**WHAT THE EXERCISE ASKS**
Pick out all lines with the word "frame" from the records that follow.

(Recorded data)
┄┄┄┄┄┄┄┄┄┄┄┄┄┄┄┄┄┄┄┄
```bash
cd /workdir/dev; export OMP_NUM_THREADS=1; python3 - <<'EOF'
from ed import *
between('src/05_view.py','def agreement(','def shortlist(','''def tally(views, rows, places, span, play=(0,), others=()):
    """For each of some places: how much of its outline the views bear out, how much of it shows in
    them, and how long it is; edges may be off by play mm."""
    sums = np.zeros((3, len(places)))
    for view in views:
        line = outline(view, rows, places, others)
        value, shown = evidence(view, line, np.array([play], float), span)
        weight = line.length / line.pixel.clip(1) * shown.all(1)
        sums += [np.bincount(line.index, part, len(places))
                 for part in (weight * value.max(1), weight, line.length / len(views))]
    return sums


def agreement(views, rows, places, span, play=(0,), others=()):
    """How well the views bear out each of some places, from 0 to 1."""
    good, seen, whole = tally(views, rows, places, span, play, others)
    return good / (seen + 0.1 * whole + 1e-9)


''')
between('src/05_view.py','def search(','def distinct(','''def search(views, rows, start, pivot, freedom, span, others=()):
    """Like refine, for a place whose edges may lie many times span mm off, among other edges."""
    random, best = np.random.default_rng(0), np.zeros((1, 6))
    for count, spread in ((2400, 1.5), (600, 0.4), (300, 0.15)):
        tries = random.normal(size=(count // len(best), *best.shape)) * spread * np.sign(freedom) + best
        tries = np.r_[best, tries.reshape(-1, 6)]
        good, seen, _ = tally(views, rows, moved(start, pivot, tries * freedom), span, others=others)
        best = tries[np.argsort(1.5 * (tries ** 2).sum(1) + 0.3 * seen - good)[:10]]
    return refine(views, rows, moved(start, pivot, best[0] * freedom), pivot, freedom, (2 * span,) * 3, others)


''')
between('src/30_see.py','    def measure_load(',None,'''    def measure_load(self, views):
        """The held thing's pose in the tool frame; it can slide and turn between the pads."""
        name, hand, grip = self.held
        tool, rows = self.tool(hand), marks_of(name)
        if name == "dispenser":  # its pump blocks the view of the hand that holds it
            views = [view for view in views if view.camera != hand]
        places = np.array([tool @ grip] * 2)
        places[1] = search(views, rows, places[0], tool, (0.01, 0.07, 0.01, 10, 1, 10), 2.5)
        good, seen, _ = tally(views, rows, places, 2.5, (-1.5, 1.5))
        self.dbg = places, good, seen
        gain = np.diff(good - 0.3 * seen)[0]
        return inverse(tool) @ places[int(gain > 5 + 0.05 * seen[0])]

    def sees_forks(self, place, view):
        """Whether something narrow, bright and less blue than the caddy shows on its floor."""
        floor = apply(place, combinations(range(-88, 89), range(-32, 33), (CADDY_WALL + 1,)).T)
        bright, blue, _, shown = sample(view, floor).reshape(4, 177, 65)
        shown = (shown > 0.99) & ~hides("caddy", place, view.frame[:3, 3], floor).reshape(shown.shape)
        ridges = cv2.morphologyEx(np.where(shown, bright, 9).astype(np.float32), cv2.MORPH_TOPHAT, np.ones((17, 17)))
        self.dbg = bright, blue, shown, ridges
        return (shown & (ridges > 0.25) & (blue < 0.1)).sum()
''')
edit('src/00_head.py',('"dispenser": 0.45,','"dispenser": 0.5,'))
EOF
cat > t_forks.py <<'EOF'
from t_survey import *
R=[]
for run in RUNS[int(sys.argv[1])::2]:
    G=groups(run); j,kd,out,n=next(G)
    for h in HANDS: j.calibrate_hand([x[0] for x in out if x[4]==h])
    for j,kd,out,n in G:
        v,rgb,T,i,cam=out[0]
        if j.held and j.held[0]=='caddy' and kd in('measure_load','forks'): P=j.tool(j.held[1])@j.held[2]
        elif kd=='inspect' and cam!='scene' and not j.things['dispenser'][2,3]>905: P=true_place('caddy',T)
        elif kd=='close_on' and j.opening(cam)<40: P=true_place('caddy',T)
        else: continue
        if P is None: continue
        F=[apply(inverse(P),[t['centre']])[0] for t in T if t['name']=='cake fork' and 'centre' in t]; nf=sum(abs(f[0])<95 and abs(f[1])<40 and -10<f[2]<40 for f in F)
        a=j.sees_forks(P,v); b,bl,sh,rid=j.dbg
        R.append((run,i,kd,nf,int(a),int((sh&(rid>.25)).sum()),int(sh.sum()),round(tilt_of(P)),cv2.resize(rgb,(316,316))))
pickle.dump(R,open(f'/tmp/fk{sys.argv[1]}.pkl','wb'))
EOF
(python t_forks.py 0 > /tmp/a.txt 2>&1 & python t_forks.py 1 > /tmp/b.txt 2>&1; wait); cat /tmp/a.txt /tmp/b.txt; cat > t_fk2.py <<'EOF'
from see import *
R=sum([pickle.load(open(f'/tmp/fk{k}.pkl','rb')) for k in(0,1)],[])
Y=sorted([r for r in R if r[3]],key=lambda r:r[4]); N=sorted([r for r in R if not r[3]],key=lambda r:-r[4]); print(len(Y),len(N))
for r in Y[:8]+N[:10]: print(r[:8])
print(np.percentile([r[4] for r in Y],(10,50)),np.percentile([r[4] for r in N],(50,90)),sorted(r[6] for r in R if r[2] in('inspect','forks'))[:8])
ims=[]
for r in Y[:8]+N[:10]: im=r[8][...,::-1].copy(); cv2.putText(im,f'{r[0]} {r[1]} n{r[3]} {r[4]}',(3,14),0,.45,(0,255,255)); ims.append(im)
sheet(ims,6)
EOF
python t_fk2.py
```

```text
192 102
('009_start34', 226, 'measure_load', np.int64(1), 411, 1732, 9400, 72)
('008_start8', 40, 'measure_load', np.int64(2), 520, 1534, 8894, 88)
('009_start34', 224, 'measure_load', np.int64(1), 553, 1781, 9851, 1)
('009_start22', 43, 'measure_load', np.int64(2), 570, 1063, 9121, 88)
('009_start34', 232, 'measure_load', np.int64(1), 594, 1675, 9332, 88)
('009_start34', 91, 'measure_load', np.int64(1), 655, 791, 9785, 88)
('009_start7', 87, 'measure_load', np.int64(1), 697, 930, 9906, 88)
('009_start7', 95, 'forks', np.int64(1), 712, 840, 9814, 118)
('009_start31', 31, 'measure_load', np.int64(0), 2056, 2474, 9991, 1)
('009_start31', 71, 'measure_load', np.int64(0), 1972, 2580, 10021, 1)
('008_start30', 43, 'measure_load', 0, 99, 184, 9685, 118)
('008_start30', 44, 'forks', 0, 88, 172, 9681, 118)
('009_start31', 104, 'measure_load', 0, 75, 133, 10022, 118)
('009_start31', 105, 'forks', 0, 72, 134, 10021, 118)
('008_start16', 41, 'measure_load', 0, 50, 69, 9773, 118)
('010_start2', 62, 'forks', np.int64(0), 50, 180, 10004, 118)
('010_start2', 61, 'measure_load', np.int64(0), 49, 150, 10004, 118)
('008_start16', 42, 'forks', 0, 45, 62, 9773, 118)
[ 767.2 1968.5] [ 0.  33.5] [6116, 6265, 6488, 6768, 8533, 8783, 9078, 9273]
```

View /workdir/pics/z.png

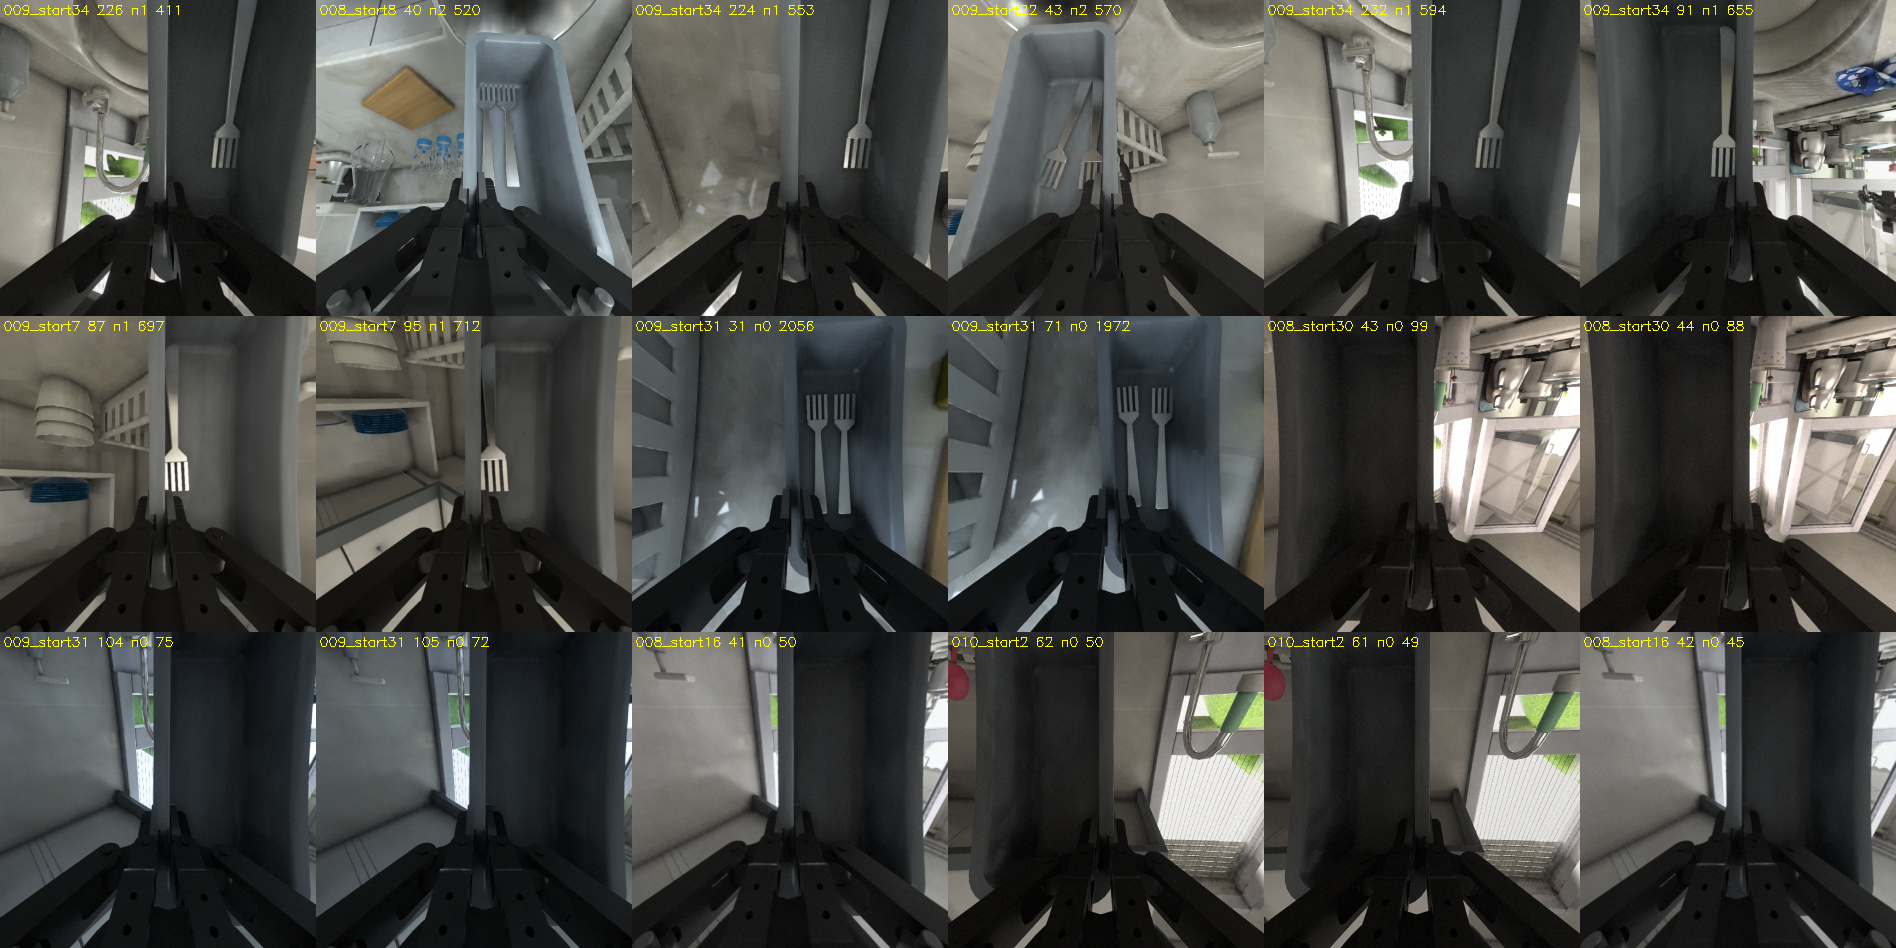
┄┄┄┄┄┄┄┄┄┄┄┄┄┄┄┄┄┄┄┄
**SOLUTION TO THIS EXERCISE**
        """The held thing's pose in the tool frame; it can slide and turn between the pads."""
        shown = (shown > 0.99) & ~hides("caddy", place, view.frame[:3, 3], floor).reshape(shown.shape)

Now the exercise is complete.